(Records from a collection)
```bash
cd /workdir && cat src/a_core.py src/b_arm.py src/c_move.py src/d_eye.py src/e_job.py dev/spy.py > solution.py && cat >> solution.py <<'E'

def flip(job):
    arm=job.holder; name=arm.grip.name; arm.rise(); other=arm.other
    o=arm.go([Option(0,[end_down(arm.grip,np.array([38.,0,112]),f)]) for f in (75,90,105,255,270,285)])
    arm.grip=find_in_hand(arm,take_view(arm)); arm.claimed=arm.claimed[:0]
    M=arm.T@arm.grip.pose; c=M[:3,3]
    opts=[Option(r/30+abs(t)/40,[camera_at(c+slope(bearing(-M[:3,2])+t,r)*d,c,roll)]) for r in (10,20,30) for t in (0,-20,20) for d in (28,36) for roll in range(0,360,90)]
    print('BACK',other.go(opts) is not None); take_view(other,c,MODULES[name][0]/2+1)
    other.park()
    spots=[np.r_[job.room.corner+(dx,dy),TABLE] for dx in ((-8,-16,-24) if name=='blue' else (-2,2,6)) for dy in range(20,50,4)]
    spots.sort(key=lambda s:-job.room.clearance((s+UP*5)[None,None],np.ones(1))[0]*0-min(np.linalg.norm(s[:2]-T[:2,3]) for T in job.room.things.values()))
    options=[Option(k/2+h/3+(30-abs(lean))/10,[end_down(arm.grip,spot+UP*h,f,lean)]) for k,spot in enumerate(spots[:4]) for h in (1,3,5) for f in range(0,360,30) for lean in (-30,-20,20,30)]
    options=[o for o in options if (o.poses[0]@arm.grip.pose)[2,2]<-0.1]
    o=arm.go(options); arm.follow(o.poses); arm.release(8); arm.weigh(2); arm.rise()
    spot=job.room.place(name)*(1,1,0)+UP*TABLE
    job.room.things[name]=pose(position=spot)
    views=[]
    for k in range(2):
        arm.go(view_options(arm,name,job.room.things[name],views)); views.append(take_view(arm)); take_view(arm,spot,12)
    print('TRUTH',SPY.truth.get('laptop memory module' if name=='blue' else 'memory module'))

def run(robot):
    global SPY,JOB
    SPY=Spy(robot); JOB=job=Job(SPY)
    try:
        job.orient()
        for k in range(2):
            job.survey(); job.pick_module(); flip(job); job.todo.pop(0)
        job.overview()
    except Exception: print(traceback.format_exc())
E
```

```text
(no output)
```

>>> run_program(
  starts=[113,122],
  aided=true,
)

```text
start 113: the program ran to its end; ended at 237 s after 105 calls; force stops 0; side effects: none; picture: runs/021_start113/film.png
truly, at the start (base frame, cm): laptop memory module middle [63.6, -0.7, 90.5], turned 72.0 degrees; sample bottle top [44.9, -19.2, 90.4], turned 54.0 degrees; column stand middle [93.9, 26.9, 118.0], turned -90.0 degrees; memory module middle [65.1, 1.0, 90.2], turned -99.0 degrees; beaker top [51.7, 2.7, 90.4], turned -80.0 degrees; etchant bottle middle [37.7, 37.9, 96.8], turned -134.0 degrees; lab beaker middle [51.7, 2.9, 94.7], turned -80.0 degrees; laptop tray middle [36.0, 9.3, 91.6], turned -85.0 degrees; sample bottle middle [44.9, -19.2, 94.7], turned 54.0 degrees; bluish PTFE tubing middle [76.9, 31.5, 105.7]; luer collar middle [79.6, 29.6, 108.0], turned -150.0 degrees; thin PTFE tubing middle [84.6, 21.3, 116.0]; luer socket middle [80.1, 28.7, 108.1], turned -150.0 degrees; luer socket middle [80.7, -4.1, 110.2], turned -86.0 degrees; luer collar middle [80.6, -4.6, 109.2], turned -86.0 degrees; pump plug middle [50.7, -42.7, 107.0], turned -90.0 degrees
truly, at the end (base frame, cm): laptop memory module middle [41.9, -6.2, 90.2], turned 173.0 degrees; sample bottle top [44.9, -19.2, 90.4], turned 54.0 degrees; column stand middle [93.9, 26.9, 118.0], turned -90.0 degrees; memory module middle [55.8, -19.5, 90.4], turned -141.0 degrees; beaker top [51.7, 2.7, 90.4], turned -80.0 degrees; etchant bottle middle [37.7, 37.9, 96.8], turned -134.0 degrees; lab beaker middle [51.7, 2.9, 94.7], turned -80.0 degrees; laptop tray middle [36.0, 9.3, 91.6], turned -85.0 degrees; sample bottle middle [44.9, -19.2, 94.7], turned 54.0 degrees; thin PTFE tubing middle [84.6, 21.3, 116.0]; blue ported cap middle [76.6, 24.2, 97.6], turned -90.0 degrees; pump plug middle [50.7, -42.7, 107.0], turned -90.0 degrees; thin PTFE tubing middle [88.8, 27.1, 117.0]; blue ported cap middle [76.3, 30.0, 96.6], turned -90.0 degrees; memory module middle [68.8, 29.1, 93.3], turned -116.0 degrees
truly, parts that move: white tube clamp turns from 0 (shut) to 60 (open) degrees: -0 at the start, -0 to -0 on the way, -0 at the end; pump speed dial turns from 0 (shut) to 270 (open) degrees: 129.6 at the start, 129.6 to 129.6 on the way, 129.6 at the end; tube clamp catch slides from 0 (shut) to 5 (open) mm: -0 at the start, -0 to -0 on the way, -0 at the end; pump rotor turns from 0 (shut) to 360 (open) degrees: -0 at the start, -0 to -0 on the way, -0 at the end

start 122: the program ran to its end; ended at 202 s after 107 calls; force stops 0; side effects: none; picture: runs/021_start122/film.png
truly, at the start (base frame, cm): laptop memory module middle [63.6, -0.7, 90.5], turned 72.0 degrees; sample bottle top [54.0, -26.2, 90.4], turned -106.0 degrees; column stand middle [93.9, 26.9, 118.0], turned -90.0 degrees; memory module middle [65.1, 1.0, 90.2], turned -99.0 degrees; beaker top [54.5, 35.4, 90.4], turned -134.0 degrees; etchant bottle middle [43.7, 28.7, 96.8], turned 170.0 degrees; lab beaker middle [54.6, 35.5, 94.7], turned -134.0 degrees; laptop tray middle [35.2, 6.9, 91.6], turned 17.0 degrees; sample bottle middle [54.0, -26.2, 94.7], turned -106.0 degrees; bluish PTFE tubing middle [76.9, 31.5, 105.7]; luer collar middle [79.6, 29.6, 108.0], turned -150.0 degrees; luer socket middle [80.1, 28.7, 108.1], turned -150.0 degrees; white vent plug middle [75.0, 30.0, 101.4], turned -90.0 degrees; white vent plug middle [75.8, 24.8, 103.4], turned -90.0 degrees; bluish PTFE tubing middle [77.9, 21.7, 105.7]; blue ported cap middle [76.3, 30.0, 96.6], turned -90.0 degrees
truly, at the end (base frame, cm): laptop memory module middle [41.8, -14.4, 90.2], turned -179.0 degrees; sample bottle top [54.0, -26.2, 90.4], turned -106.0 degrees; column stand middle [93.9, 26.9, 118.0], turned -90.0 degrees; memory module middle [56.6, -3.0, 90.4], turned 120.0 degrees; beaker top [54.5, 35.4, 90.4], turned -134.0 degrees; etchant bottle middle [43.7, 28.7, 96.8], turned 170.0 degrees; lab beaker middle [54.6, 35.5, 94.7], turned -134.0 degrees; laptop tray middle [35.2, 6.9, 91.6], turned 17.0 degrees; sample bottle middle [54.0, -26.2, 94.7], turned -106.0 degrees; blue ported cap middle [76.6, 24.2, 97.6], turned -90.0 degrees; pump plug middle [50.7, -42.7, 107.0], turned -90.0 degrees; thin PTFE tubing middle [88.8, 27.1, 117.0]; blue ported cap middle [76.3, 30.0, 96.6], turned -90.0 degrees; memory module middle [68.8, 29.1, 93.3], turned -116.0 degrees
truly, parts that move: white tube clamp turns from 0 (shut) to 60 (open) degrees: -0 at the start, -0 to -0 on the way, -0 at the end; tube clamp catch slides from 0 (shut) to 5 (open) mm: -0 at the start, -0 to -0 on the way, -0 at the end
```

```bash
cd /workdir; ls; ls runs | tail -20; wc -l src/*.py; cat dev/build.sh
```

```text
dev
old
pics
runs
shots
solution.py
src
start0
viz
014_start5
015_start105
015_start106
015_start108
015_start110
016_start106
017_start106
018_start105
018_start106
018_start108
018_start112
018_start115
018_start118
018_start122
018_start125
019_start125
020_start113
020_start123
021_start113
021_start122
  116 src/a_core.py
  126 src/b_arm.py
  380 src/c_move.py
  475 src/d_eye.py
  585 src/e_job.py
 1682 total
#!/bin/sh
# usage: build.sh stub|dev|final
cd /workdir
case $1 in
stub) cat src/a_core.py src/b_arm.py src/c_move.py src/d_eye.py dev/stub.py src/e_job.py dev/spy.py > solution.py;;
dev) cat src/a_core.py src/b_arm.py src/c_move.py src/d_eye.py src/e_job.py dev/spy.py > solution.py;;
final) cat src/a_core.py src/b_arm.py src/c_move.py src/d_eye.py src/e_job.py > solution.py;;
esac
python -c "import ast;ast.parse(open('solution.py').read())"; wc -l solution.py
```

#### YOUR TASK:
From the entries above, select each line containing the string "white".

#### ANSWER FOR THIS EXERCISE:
truly, parts that move: white tube clamp turns from 0 (shut) to 60 (open) degrees: -0 at the start, -0 to -0 on the way, -0 at the end; pump speed dial turns from 0 (shut) to 270 (open) degrees: 129.6 at the start, 129.6 to 129.6 on the way, 129.6 at the end; tube clamp catch slides from 0 (shut) to 5 (open) mm: -0 at the start, -0 to -0 on the way, -0 at the end; pump rotor turns from 0 (shut) to 360 (open) degrees: -0 at the start, -0 to -0 on the way, -0 at the end
truly, at the start (base frame, cm): laptop memory module middle [63.6, -0.7, 90.5], turned 72.0 degrees; sample bottle top [54.0, -26.2, 90.4], turned -106.0 degrees; column stand middle [93.9, 26.9, 118.0], turned -90.0 degrees; memory module middle [65.1, 1.0, 90.2], turned -99.0 degrees; beaker top [54.5, 35.4, 90.4], turned -134.0 degrees; etchant bottle middle [43.7, 28.7, 96.8], turned 170.0 degrees; lab beaker middle [54.6, 35.5, 94.7], turned -134.0 degrees; laptop tray middle [35.2, 6.9, 91.6], turned 17.0 degrees; sample bottle middle [54.0, -26.2, 94.7], turned -106.0 degrees; bluish PTFE tubing middle [76.9, 31.5, 105.7]; luer collar middle [79.6, 29.6, 108.0], turned -150.0 degrees; luer socket middle [80.1, 28.7, 108.1], turned -150.0 degrees; white vent plug middle [75.0, 30.0, 101.4], turned -90.0 degrees; white vent plug middle [75.8, 24.8, 103.4], turned -90.0 degrees; bluish PTFE tubing middle [77.9, 21.7, 105.7]; blue ported cap middle [76.3, 30.0, 96.6], turned -90.0 degrees
truly, parts that move: white tube clamp turns from 0 (shut) to 60 (open) degrees: -0 at the start, -0 to -0 on the way, -0 at the end; tube clamp catch slides from 0 (shut) to 5 (open) mm: -0 at the start, -0 to -0 on the way, -0 at the end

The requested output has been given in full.